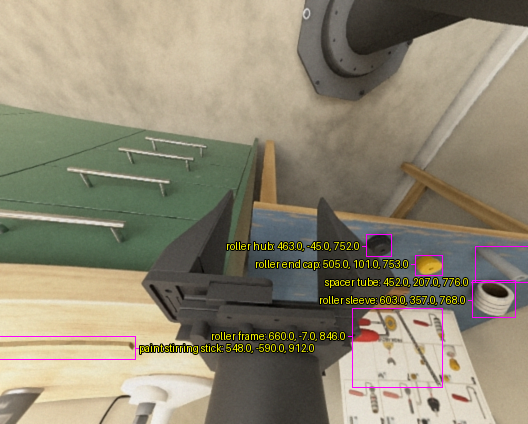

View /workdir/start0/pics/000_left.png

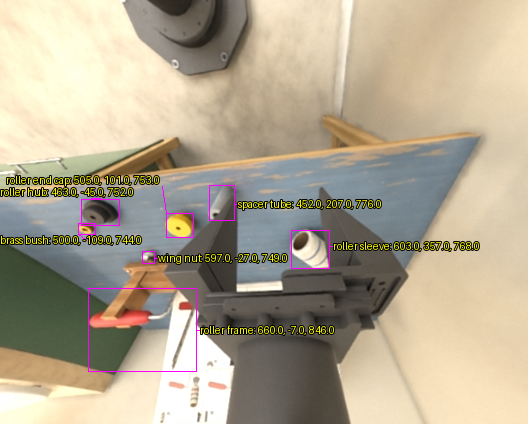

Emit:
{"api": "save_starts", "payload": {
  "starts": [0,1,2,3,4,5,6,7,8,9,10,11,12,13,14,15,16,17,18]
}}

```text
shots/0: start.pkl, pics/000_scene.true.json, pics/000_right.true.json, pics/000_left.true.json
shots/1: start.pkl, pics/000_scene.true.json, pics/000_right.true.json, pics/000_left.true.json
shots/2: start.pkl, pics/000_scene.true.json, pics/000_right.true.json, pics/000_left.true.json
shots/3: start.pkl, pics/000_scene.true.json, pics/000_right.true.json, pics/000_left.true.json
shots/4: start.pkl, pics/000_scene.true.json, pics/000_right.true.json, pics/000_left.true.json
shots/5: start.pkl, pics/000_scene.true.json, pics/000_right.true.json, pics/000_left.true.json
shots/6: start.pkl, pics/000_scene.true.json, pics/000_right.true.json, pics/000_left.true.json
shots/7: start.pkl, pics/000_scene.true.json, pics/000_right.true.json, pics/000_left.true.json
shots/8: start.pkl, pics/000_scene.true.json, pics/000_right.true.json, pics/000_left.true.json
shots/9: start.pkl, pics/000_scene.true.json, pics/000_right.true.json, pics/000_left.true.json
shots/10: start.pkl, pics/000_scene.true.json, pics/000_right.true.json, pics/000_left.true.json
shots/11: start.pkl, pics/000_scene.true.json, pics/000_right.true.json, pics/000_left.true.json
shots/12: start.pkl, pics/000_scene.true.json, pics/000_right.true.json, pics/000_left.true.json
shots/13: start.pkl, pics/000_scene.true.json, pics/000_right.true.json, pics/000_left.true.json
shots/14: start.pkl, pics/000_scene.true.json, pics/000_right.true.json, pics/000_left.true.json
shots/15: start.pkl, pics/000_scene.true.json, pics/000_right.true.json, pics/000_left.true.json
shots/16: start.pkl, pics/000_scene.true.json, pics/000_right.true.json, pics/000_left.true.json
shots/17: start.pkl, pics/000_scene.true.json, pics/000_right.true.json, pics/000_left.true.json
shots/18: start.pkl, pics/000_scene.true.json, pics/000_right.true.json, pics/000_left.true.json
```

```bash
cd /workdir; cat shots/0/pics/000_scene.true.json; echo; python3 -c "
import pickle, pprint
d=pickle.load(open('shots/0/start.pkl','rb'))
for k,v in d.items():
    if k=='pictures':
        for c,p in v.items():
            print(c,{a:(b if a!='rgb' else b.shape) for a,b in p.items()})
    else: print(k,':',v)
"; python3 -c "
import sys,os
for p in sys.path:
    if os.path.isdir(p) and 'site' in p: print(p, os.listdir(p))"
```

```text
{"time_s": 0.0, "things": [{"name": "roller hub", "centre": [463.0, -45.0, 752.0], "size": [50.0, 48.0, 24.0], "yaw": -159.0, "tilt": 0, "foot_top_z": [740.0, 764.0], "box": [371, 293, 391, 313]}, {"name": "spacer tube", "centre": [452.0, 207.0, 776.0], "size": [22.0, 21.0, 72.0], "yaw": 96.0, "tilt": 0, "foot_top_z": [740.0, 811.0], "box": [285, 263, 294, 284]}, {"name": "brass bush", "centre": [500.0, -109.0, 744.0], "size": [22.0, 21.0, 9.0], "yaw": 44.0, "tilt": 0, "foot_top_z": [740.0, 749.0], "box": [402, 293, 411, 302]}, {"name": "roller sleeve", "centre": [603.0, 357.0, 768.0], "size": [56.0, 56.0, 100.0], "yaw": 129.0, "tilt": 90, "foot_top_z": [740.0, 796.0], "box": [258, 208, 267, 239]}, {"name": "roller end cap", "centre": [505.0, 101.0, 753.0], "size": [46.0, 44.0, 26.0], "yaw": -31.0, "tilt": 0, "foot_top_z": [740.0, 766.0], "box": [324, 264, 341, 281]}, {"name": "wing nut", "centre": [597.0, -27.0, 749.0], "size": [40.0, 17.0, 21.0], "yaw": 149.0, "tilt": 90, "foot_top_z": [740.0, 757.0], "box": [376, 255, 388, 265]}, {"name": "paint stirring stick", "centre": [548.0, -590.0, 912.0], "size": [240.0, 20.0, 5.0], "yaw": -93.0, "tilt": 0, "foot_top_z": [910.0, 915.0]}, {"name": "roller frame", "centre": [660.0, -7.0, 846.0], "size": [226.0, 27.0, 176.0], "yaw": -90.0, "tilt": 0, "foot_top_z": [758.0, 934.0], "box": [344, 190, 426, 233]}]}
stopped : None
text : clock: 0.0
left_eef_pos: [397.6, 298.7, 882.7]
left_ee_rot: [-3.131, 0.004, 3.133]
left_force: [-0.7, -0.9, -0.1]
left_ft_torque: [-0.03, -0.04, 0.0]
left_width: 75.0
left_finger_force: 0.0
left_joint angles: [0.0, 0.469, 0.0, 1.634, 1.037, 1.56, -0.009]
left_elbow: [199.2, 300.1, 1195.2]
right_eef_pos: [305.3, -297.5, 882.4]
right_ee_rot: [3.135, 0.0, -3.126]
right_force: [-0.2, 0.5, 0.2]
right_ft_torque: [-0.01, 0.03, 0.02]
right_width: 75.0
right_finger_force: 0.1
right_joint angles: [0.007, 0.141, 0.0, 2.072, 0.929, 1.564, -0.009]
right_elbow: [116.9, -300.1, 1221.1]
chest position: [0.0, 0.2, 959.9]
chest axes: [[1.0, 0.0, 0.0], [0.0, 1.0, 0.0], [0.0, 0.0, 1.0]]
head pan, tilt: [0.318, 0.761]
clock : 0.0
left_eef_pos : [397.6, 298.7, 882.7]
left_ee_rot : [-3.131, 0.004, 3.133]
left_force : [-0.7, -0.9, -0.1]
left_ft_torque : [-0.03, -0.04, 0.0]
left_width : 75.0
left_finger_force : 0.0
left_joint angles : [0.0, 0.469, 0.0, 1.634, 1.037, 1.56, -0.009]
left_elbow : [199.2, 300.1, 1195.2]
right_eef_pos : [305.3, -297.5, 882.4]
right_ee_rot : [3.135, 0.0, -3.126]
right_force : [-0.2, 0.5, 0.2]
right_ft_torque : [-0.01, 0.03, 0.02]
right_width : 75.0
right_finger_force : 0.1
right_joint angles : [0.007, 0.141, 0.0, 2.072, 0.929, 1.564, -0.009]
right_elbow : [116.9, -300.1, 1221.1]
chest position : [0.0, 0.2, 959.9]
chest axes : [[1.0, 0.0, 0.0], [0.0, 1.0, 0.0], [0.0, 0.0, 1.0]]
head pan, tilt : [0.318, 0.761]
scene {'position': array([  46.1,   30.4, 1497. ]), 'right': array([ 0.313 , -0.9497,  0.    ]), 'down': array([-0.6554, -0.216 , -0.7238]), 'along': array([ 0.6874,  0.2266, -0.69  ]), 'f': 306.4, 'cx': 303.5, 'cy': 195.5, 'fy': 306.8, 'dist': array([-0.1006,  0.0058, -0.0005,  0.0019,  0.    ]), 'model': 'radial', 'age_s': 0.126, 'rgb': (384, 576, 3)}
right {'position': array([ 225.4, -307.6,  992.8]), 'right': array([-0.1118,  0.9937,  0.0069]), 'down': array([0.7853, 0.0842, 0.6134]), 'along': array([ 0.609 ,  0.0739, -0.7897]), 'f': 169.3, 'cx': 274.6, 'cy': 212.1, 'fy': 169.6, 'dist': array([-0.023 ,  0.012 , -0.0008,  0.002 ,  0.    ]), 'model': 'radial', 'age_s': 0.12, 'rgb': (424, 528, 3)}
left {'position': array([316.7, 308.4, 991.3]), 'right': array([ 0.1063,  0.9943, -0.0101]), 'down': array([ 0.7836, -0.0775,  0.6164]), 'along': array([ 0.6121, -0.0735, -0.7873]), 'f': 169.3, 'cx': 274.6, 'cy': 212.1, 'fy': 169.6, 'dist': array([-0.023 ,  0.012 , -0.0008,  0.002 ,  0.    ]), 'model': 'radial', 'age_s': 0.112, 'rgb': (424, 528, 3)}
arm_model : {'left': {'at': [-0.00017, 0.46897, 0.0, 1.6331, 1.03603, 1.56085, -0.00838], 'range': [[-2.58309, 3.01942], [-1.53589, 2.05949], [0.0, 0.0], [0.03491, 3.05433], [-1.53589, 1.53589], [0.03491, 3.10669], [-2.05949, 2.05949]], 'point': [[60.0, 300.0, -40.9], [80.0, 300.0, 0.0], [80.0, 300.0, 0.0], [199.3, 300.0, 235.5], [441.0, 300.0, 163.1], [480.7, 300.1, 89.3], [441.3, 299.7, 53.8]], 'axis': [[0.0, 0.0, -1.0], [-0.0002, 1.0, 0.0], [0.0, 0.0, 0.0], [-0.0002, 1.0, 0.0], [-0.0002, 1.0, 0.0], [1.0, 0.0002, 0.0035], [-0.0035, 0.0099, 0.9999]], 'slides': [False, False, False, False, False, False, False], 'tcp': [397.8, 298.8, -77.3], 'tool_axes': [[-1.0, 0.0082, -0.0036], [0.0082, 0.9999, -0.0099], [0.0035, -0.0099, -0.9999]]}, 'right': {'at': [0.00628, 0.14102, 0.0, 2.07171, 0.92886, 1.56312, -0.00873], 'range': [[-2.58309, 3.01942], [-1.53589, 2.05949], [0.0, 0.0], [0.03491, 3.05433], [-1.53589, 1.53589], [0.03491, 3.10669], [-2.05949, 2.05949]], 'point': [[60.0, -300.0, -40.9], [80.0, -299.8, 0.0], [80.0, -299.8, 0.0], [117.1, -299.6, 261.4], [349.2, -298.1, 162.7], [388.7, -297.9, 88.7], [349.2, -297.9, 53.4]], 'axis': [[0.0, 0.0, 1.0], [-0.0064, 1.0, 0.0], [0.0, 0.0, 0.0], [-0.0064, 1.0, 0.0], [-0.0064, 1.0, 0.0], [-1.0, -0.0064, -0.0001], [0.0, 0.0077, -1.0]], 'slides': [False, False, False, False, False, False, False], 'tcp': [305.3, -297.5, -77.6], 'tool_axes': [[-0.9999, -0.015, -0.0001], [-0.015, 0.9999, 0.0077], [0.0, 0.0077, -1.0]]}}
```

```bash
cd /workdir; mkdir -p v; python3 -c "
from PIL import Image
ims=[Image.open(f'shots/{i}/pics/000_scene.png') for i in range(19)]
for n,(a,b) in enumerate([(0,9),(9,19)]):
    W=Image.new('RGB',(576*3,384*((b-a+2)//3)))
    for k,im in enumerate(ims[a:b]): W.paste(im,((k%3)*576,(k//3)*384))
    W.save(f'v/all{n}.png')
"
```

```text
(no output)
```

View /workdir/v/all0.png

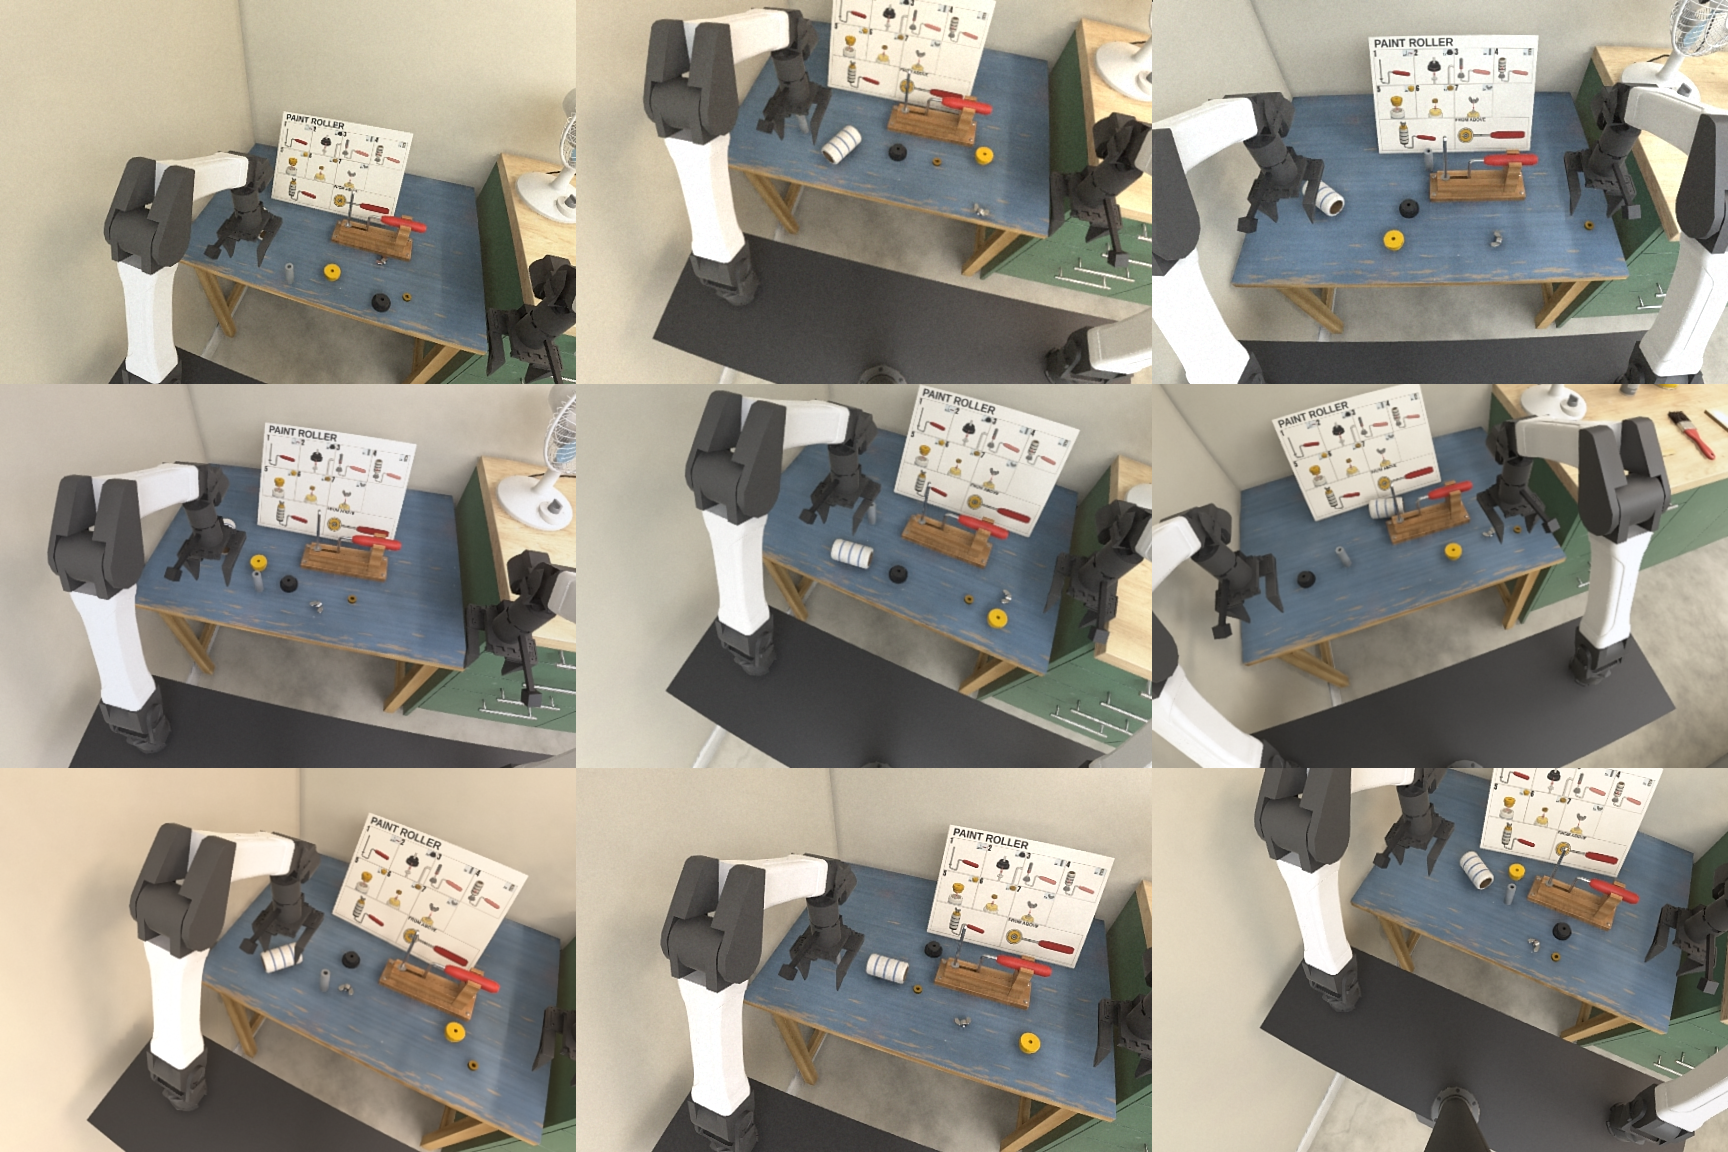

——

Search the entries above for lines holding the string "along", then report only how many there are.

3